Football Supporters' Federation director of policy Steven Powell told The Times: "The government should ensure that all national team games are available for those who can't afford subscriptions or pay-per-view."
A panel of experts, led by former FA executive director David Davies, will meet this week to discuss the ways in which England's World Cup qualifying matches are broadcast in the future.
For the first time since 1998, the government has tasked the panel with reviewing the list of sporting events that are protected for broadcast on free-to-air television.
Back in July, the BBC called for all home nation qualifiers for the World Cup and European Championship to be included on the list of protected events.
BBC chief operating officer Dominic Coles said: "In an increasingly fragmented society, the ability to broadcast, freely available to all, those major events that can unite communities and deliver social value cannot be underestimated.

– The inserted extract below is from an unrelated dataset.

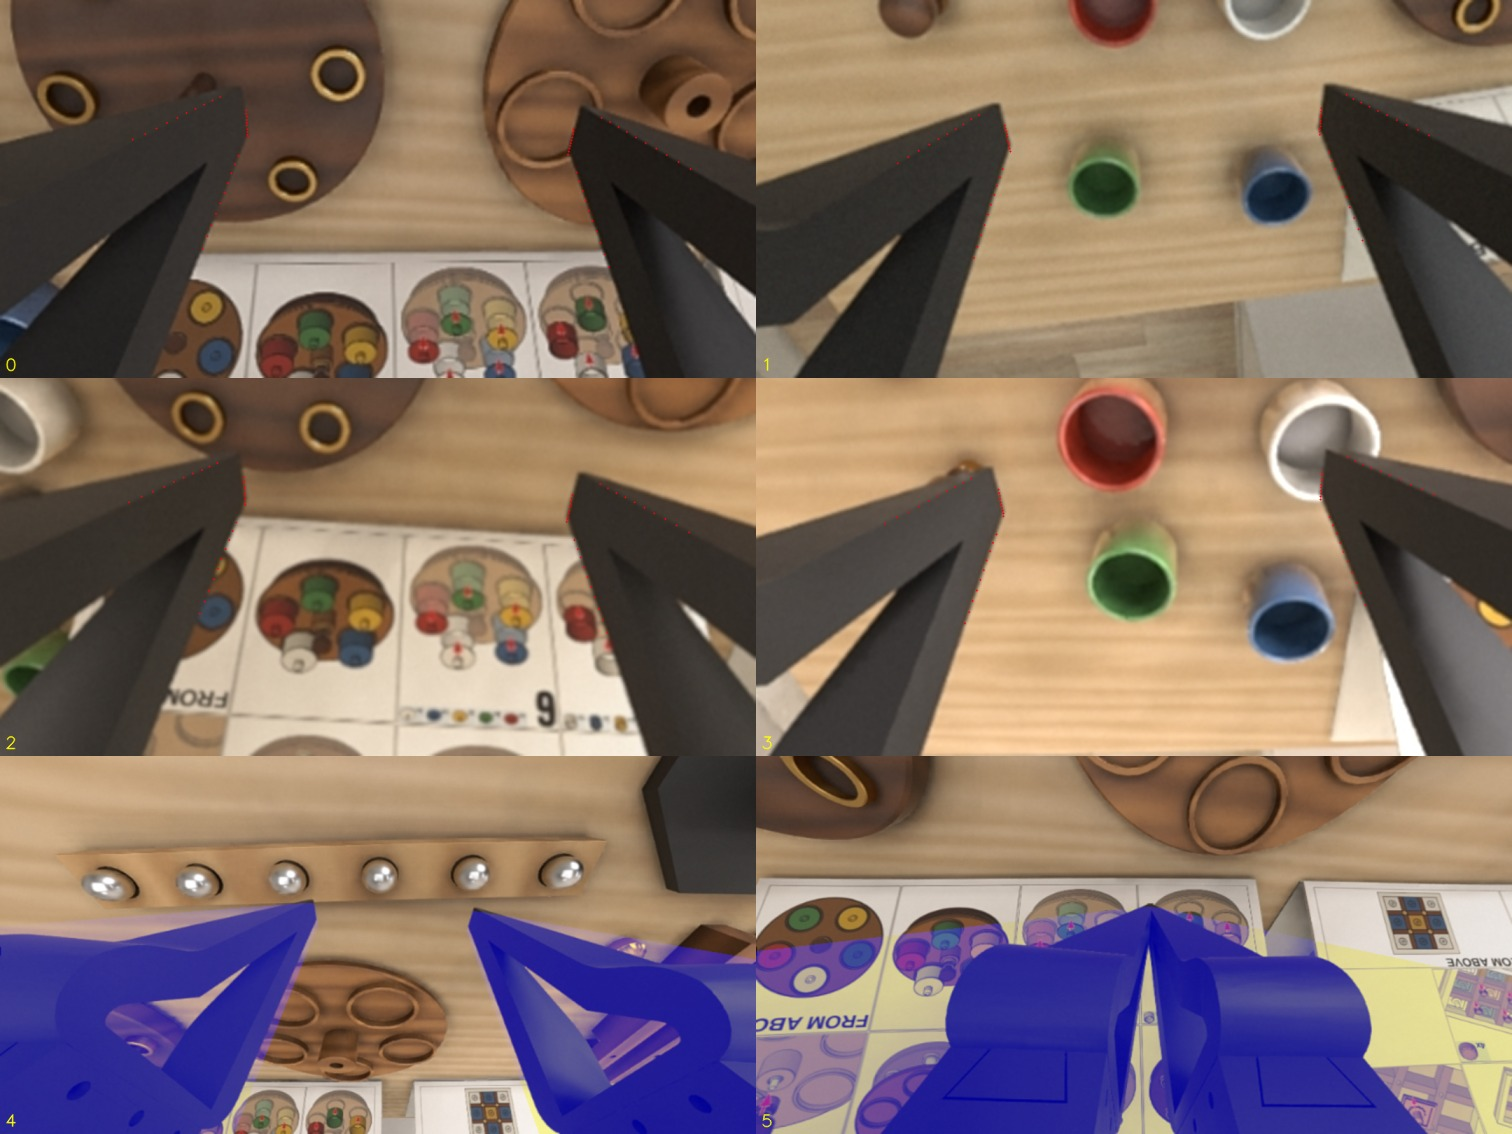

"Imagine the London Olympics, or perhaps a 2018 World Cup hosted in England, not being universally available for the whole UK to enjoy irrespective of individual financial circumstance."
The inclusion of all home nation qualifiers on the list would also factor in away games, in which foreign rights agencies are often eager to earn as much TV revenue as possible from the coverage.
Rights to the England's match against Ukraine were previously owned by collapsed firm Setanta, but no other broadcaster showed any interest in the game because England have already qualified for the tournament next year in South Africa.
Coventry University professor of sport business strategy and management Simon Chadwick said that the internet-exclusive coverage of the game could usher in a new regime for sports broadcasting.
"Saturday's game may well be the start of a new era in broadcasting that many of us may never be happy to accept," he told The Times.
The review panel will submit its findings to the Department for Culture, Media and Sport at the end of this month before ministers decide if any changes to legislation are required.